All this is harmless compared to "Breaking Bonaduce," which really scrapes the bottom of the barrel. Here, former "Partridge Family" star Danny Bonaduce brings the cameras into his marriage therapy session. He confesses on his radio show to having cheated on his wife. He threatens his therapist with bodily harm if the man brings up the issue of Danny's kids. Watch alcoholic Danny get drunk.
Watch crazy Danny substitute liquor for steroids and go into frightening rages, all for the camera. Nothing is learned here. There is hope of recovery if we gaze at a car crash as we drive past it. Here, the major players are dead on arrival and they just want us to join in their misery.

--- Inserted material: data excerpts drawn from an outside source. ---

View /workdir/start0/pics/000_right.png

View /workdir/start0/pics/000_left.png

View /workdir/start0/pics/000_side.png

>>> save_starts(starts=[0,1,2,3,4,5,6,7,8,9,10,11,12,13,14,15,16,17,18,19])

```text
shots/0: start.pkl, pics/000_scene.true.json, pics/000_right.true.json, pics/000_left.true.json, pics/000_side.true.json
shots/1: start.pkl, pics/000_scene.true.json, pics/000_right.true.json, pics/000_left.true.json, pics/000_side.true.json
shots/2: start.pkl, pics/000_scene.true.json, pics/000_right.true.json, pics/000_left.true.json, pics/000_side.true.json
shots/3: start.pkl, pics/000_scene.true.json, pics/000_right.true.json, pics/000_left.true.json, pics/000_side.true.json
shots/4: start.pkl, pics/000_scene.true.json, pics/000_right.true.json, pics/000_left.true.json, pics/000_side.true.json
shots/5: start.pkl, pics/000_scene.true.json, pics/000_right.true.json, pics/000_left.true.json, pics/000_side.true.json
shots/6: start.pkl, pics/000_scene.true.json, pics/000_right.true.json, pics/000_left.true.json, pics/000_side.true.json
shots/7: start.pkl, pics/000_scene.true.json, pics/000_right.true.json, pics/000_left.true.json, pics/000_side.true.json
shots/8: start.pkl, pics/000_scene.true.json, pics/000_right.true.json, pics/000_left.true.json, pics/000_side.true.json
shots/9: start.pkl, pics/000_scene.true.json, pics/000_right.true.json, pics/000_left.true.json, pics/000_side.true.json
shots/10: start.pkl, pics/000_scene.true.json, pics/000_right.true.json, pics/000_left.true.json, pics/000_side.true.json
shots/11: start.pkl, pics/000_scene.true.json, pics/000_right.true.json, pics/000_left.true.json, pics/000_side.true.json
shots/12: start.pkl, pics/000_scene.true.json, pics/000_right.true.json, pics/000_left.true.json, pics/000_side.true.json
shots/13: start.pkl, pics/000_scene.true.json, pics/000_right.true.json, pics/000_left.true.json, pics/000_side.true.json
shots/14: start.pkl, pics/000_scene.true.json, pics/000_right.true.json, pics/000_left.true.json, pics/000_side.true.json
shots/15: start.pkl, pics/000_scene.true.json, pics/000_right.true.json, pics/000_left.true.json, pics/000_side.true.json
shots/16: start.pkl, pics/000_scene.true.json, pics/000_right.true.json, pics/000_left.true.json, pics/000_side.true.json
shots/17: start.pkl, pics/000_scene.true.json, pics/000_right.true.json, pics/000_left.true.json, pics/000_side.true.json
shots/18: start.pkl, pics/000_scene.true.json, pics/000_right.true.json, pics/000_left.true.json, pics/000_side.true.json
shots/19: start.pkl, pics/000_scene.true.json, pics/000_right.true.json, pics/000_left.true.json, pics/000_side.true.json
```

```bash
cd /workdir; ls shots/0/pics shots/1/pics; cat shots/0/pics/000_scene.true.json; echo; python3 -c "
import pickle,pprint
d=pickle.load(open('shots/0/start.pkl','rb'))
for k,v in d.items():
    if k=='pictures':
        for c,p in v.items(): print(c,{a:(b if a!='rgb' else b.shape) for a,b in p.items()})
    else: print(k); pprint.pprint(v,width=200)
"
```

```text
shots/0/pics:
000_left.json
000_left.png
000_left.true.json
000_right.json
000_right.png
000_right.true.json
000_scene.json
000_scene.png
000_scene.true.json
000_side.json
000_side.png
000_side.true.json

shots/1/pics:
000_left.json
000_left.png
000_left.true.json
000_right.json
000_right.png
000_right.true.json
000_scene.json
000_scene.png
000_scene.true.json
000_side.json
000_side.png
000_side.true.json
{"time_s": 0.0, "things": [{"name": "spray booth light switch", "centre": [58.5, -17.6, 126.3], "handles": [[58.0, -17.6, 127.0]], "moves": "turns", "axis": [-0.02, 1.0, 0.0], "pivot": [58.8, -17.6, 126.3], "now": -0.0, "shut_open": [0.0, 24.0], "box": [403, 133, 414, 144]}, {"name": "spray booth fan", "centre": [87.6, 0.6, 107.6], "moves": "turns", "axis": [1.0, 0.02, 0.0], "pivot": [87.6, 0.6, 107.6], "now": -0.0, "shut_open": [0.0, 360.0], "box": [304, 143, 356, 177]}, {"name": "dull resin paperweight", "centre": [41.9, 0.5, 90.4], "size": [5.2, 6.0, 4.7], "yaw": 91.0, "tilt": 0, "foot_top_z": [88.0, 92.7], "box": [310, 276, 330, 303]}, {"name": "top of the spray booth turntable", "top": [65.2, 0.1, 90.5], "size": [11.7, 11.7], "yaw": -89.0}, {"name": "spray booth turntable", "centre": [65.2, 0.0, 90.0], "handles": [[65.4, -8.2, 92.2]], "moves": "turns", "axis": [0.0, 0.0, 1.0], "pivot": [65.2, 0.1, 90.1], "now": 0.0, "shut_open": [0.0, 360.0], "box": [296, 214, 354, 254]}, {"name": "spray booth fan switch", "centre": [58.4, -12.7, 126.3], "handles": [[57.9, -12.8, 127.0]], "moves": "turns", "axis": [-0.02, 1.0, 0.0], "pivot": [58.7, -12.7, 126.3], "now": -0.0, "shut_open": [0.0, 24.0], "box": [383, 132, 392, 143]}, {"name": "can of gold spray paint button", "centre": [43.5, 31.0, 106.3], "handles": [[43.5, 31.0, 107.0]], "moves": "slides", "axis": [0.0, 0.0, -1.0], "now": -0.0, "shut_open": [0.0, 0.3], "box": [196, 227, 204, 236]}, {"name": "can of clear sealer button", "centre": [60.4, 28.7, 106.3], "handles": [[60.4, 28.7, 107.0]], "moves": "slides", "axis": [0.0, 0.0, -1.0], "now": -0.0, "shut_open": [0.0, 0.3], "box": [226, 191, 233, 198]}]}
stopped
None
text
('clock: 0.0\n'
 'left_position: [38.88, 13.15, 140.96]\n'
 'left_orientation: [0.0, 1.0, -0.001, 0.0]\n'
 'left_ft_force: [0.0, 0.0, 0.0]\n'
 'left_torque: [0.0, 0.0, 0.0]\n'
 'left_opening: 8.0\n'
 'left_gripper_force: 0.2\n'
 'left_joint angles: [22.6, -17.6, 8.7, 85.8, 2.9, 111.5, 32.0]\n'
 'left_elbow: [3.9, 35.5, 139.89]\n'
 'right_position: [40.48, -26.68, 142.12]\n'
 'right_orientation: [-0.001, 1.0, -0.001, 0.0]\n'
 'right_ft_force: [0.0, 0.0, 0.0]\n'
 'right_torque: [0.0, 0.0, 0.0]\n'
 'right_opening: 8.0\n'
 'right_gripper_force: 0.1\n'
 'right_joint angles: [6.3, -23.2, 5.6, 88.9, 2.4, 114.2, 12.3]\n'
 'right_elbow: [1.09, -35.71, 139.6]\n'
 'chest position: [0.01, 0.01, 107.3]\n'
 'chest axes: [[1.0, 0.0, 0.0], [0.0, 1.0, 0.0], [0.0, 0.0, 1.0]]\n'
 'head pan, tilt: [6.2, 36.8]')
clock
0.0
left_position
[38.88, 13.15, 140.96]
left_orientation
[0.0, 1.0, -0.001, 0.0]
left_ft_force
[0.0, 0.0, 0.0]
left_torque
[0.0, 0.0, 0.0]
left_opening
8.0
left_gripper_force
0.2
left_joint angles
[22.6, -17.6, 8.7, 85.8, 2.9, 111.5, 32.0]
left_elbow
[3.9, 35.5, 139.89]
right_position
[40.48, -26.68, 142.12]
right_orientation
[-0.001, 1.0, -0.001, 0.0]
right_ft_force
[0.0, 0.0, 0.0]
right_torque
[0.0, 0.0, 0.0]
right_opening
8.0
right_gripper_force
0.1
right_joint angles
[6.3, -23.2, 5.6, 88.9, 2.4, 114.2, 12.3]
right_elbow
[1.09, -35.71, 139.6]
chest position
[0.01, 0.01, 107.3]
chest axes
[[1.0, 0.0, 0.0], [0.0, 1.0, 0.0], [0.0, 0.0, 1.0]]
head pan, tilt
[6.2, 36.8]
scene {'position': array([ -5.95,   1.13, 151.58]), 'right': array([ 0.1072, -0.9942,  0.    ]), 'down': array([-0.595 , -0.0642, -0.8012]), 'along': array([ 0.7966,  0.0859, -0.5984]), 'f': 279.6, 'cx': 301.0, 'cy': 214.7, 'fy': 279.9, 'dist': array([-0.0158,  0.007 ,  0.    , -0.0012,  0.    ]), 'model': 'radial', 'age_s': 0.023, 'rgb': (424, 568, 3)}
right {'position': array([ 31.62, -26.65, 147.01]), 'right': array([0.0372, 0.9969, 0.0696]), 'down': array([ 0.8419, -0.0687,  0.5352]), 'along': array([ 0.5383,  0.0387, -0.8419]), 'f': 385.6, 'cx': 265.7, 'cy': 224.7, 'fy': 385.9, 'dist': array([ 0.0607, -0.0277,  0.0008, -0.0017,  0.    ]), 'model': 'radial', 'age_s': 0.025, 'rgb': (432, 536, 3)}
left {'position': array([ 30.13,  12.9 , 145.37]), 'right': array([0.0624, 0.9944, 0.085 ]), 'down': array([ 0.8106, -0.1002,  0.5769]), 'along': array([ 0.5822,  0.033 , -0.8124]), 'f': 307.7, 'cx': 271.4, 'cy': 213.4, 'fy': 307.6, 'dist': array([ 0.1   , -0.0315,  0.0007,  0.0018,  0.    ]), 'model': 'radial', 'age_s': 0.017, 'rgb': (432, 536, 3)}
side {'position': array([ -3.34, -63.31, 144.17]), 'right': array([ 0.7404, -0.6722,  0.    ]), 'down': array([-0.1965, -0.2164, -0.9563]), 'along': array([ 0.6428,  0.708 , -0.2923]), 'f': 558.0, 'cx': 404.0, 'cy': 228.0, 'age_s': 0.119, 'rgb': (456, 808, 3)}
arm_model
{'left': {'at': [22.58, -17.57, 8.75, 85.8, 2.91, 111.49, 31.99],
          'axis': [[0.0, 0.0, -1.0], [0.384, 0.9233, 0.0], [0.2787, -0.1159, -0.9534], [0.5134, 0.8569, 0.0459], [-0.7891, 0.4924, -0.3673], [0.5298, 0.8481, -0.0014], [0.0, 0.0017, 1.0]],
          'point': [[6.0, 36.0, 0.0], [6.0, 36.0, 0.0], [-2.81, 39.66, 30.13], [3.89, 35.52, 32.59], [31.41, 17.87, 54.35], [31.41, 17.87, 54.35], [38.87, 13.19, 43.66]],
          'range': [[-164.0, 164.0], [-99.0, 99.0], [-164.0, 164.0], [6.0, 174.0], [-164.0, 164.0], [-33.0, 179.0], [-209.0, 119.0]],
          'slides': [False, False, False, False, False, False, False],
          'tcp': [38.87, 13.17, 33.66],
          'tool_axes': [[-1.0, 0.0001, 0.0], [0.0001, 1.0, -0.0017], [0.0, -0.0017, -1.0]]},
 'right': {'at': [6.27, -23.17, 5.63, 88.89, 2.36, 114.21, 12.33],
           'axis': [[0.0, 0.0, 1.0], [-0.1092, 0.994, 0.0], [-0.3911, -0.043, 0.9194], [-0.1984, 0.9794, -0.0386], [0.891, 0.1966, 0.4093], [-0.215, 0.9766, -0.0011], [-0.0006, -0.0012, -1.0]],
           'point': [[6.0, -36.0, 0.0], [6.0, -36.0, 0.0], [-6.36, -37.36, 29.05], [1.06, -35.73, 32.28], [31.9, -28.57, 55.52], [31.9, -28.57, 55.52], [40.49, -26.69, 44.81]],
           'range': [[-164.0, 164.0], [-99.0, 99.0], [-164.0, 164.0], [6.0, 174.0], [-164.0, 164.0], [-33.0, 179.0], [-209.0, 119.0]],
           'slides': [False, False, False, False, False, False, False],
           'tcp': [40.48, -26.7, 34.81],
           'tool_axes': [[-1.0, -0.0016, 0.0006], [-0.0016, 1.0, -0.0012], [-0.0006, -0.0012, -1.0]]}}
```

Lines frequently get crossed for the sake of network programming. One man's psychodrama infotainment eventually becomes revealed for what it is; desperation. Bonaduce feels obligated to the industry he believes he nearly ruined, which is why he drives his 9 year old daughter to auditions. Christopher Knight walks through his show with a dazed doofus grin on his face, and Adrienne Curry whines about being misunderstood and needing love.
If we turn off our televisions and stop laughing at them, maybe they'll go away.
Christopher J. Stephens is an adjunct college english instructor for Northeastern University, Wentworth Institute of Technology, Western New England College, and Corinthian Colleges, Inc.